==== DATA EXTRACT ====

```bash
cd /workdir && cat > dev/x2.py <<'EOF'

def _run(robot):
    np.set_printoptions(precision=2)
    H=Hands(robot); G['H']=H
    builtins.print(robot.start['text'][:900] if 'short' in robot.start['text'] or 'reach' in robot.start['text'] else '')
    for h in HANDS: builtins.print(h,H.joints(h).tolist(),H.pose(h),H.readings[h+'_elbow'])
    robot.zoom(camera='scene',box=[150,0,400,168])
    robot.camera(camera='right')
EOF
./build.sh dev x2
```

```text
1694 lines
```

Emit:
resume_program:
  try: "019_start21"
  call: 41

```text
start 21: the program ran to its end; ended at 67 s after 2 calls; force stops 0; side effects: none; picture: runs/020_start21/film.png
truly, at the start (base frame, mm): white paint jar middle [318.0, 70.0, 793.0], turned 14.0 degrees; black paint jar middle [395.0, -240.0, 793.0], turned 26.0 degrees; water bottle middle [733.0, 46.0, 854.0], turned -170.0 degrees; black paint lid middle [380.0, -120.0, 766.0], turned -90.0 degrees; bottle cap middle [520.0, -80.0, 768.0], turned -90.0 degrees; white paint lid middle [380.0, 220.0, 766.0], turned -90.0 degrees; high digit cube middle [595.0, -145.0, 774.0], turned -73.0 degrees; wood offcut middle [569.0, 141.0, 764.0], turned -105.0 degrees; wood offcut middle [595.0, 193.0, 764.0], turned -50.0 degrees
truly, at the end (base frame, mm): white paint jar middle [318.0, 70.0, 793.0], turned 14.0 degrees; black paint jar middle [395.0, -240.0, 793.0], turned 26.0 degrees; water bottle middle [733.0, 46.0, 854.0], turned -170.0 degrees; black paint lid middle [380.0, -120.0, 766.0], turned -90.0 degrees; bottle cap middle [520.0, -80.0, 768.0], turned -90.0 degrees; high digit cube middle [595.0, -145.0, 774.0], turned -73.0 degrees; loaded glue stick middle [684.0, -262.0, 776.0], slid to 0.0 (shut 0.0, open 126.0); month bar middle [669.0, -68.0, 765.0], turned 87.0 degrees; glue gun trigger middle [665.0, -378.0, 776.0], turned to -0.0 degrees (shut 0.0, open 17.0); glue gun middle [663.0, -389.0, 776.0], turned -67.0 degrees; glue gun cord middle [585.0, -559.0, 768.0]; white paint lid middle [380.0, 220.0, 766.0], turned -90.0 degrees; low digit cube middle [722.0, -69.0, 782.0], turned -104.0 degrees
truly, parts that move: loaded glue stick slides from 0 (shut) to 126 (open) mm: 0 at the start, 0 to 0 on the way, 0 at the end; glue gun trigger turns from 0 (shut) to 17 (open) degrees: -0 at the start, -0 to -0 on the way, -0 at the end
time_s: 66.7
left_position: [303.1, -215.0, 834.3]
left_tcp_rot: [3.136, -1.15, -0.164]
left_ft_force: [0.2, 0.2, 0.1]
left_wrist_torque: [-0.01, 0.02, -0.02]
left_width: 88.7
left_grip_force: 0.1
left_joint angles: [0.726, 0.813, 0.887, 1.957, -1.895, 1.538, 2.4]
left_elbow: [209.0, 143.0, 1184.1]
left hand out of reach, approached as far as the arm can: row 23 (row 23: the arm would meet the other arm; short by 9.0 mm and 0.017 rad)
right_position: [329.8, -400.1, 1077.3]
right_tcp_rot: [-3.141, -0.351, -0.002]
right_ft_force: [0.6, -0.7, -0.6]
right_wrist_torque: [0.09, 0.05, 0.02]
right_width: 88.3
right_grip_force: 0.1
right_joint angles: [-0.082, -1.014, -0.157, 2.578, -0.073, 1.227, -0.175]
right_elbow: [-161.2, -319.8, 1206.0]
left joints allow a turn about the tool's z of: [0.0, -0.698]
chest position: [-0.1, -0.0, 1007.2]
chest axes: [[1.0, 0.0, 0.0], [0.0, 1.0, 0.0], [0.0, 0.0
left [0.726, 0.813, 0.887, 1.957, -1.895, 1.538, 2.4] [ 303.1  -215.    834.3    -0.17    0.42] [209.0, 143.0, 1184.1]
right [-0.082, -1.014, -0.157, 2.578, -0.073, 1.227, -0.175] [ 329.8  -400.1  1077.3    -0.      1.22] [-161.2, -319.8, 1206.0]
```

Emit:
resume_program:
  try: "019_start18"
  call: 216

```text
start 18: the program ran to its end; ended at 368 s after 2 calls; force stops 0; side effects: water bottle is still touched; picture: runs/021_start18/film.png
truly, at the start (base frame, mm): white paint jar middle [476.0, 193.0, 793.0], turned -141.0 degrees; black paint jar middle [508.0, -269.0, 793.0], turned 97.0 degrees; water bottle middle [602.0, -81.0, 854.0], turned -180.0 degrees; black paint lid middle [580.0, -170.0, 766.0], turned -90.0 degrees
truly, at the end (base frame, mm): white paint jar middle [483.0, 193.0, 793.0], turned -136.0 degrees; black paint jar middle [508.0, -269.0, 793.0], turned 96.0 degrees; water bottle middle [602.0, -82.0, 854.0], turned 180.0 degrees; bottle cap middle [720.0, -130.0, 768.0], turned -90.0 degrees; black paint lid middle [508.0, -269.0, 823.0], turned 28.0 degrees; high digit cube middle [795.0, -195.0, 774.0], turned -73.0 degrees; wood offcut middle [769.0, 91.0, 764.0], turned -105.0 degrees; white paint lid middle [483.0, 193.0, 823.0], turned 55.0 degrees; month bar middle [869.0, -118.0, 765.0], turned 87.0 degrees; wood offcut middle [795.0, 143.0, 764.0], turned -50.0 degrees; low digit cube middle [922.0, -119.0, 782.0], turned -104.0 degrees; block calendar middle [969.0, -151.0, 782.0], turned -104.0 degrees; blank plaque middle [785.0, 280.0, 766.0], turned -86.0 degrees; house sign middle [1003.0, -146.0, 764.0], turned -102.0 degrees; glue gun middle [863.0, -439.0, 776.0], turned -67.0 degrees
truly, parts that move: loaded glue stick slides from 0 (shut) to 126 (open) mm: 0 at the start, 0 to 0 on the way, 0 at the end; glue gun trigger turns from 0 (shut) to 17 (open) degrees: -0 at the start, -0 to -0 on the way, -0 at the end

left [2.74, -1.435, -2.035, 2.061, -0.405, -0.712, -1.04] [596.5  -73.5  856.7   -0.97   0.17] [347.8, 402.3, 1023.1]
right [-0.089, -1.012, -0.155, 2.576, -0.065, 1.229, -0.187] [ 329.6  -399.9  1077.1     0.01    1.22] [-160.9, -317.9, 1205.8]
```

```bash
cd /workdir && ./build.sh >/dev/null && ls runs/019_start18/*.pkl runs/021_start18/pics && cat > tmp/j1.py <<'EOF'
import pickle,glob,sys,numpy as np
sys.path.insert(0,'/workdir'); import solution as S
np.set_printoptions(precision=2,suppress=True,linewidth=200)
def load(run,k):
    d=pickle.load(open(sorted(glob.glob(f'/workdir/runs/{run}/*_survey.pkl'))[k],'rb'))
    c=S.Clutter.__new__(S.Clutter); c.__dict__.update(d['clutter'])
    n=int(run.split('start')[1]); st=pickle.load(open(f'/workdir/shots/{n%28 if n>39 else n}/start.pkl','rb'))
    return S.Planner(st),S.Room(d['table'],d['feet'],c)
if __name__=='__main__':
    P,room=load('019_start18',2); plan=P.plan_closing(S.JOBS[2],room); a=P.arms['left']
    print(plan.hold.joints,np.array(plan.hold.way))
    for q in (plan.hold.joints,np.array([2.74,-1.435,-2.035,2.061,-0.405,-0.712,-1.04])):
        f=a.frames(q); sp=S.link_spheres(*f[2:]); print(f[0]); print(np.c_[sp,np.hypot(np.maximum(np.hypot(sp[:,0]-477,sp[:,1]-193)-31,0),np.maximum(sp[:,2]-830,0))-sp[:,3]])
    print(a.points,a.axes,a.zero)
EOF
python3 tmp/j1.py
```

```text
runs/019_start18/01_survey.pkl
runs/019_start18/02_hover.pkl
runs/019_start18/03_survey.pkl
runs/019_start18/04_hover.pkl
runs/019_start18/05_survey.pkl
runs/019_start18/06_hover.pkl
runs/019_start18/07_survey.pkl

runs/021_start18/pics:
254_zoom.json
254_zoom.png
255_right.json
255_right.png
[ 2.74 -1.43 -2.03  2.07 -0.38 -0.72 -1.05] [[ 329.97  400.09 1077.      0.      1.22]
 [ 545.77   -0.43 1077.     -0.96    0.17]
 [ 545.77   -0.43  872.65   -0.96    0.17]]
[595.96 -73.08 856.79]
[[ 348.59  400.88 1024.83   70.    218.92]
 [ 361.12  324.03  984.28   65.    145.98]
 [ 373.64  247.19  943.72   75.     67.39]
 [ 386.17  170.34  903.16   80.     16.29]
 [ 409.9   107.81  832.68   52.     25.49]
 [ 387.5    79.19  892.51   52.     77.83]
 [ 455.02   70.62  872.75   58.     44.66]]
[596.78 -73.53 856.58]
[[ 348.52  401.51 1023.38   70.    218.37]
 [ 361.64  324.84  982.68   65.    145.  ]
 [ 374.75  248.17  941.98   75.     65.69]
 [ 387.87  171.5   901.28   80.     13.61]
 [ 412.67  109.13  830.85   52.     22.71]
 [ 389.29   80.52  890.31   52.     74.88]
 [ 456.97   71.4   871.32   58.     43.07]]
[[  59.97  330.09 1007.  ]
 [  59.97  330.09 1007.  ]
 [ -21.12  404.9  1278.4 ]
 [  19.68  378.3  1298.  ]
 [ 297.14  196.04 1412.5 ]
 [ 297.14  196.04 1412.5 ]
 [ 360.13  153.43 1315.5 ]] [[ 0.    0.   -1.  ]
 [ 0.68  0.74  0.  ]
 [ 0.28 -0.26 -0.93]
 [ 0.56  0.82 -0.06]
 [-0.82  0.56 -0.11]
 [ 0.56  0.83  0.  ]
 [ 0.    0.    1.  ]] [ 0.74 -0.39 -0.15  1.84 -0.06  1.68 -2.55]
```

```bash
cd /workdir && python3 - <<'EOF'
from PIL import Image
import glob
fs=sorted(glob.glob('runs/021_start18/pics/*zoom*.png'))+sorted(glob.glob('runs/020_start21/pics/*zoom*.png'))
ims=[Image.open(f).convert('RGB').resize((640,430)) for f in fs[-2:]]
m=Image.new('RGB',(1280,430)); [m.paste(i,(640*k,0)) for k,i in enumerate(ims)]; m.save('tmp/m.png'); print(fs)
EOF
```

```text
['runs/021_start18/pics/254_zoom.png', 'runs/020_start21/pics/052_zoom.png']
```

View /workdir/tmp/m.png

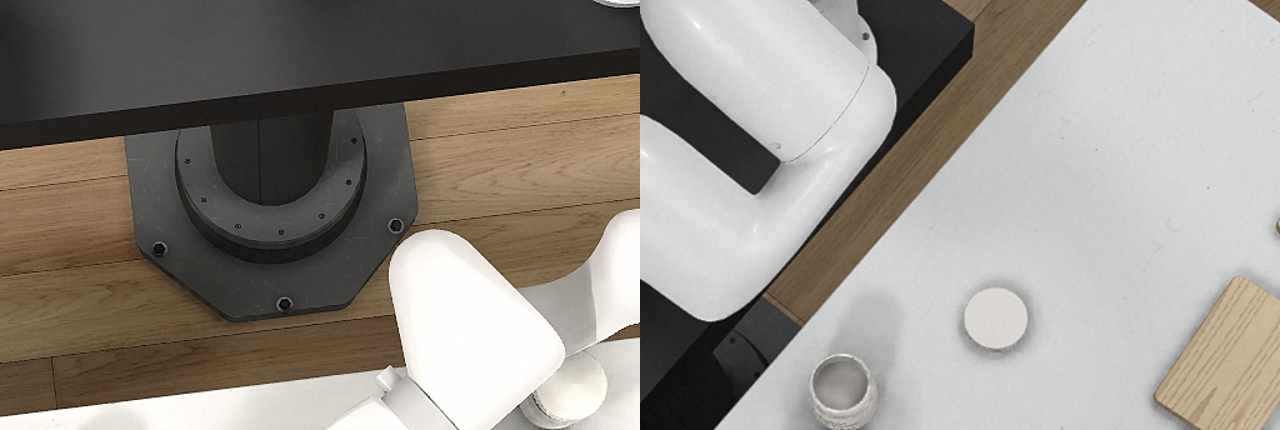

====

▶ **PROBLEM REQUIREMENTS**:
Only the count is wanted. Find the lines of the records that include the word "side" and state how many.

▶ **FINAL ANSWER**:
2